E a cidade de Valença, na minha infância, era como as cidades do interior do Brasil, inclusive próxima à fronteira de Minas. Uma cidade muito simples, muito pequena. Na época talvez com menos de 5 mil habitantes. E hoje em dia é uma cidade que se desenvolveu razoavelmente. Com algumas universidades, algumas faculdades.
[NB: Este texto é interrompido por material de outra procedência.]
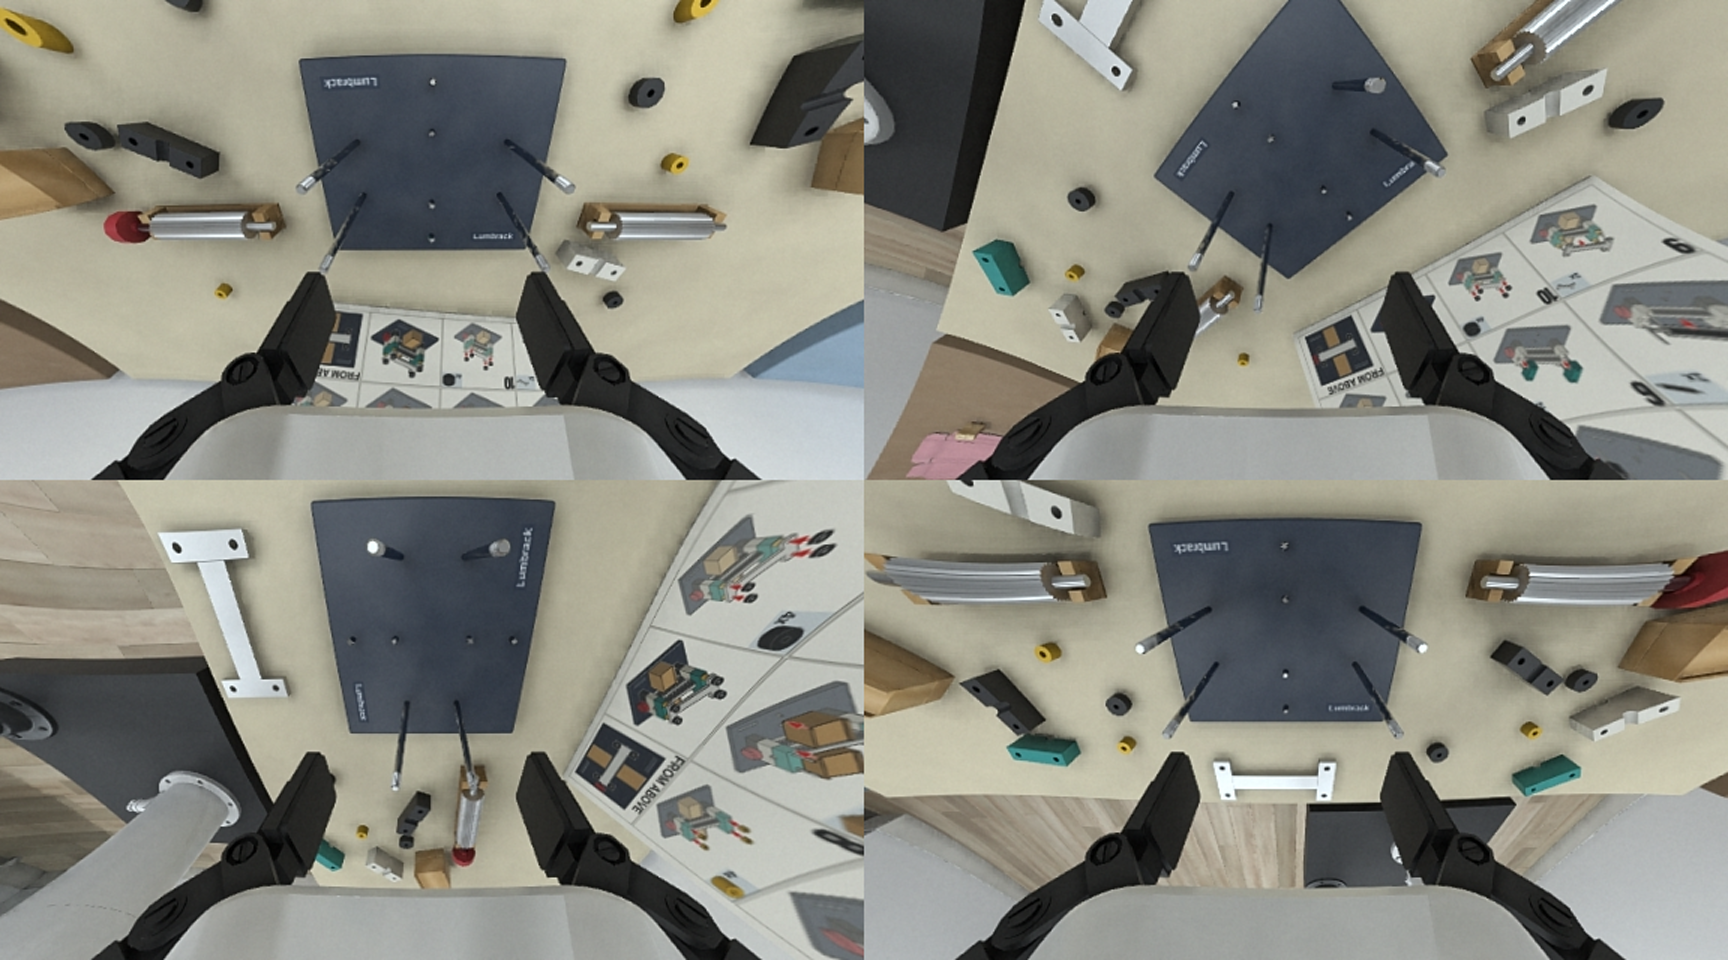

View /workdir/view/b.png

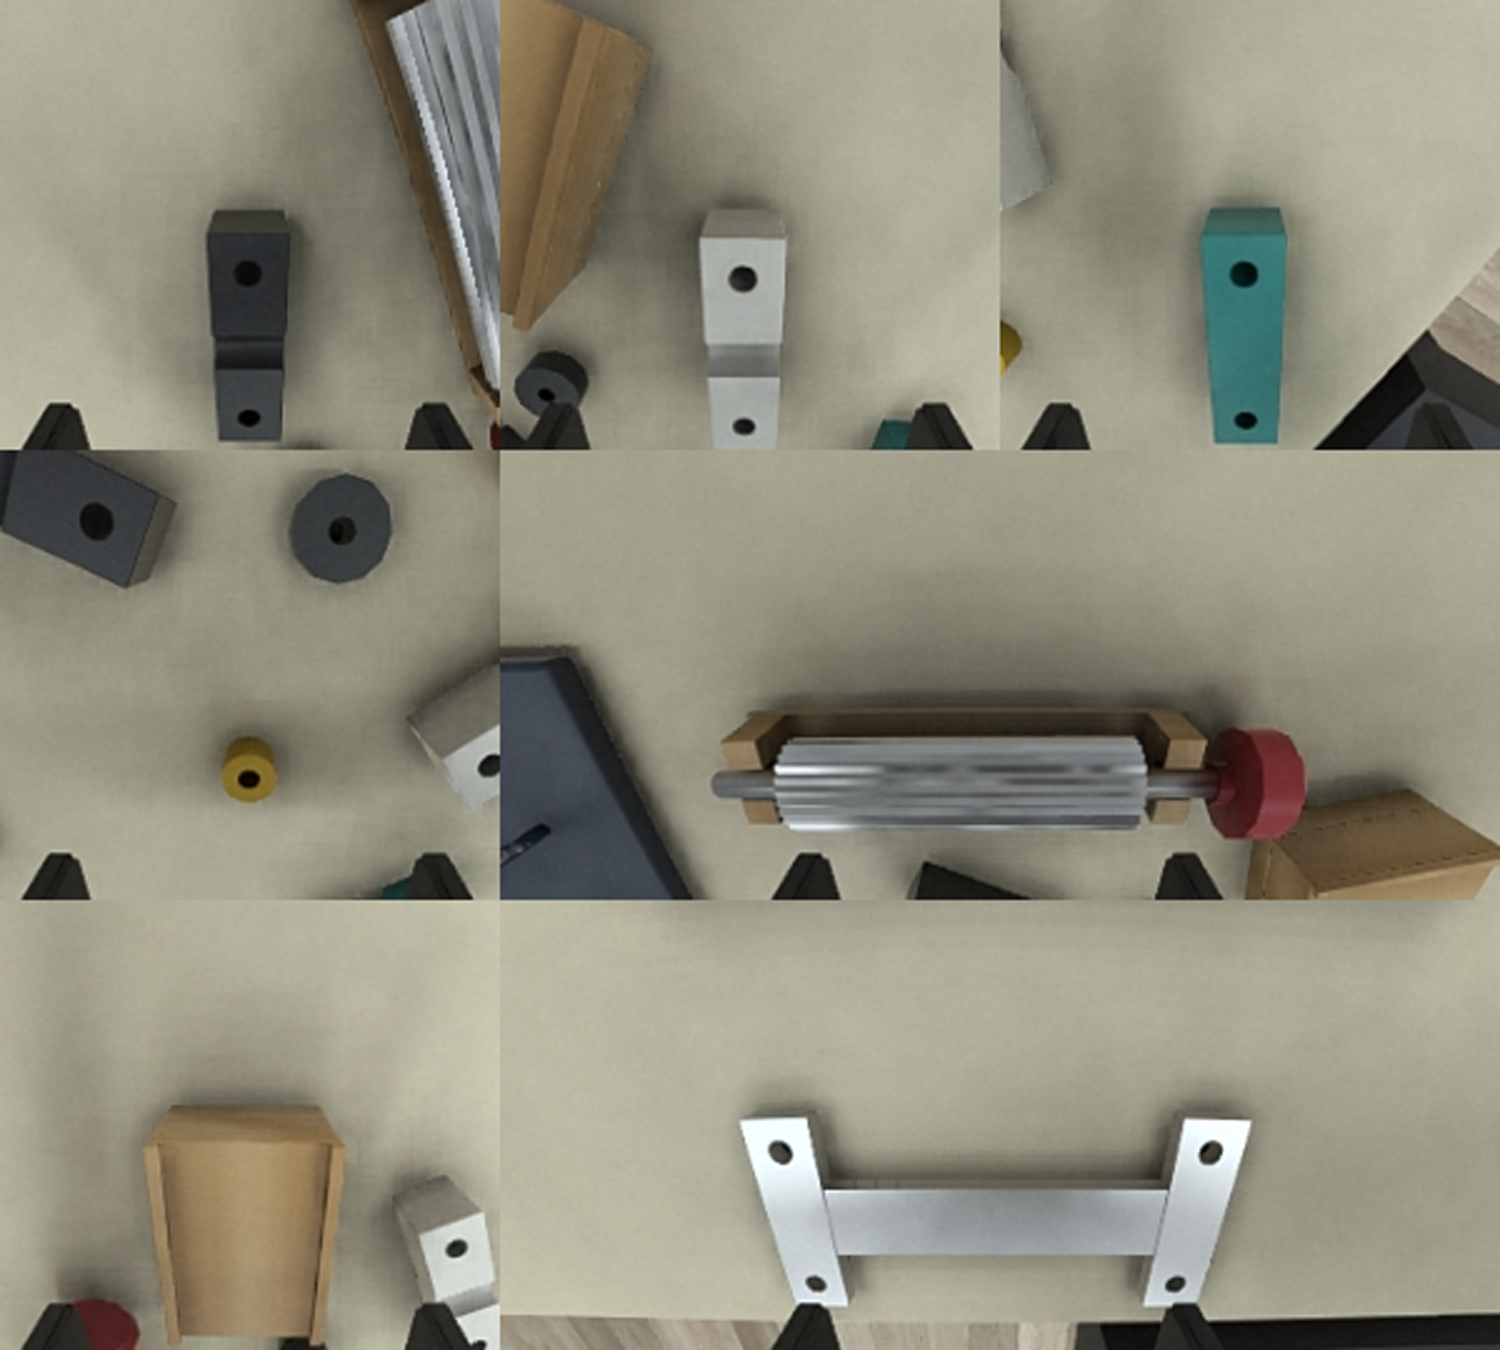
Na minha família, não havia nada muito específico quanto à minha profissão. Eu me interessei pela Engenharia Química porque realmente eu gostava de ciências.

Gostava particularmente de Física e isso daí me direcionou naturalmente para a Engenharia Química, porque associava a Química com a Física.

A Petrobras foi meu primeiro emprego e toda a minha carreira. Eu entrei na Petrobras em 1966, através do concurso. A Petrobras na época era uma companhia que tinha, como ainda hoje tem, prestígio muito grande. E havia aquela idéia muito nacionalista na época, aquela questão toda. Aquela discussão em torno do petróleo, que acabou gerando a Petrobras. Eu ainda fui bastante influenciado por aqueles papos políticos da época. Eu entrei para a companhia bastante orgulhoso. Não só vendo a questão profissional, mas sentindo um orgulho muito grande. Sinto até hoje.

Eu fiz o curso de Engenharia de Processamento de Petróleo, especialização nessa área, e fui trabalhar como Engenheiro de Processamento na Refinaria Duque de Caxias, aqui no Rio de Janeiro. Fiquei lá durante dez anos e depois passei ao Cenpe - o Centro de Pesquisas da companhia, onde me encontro até hoje.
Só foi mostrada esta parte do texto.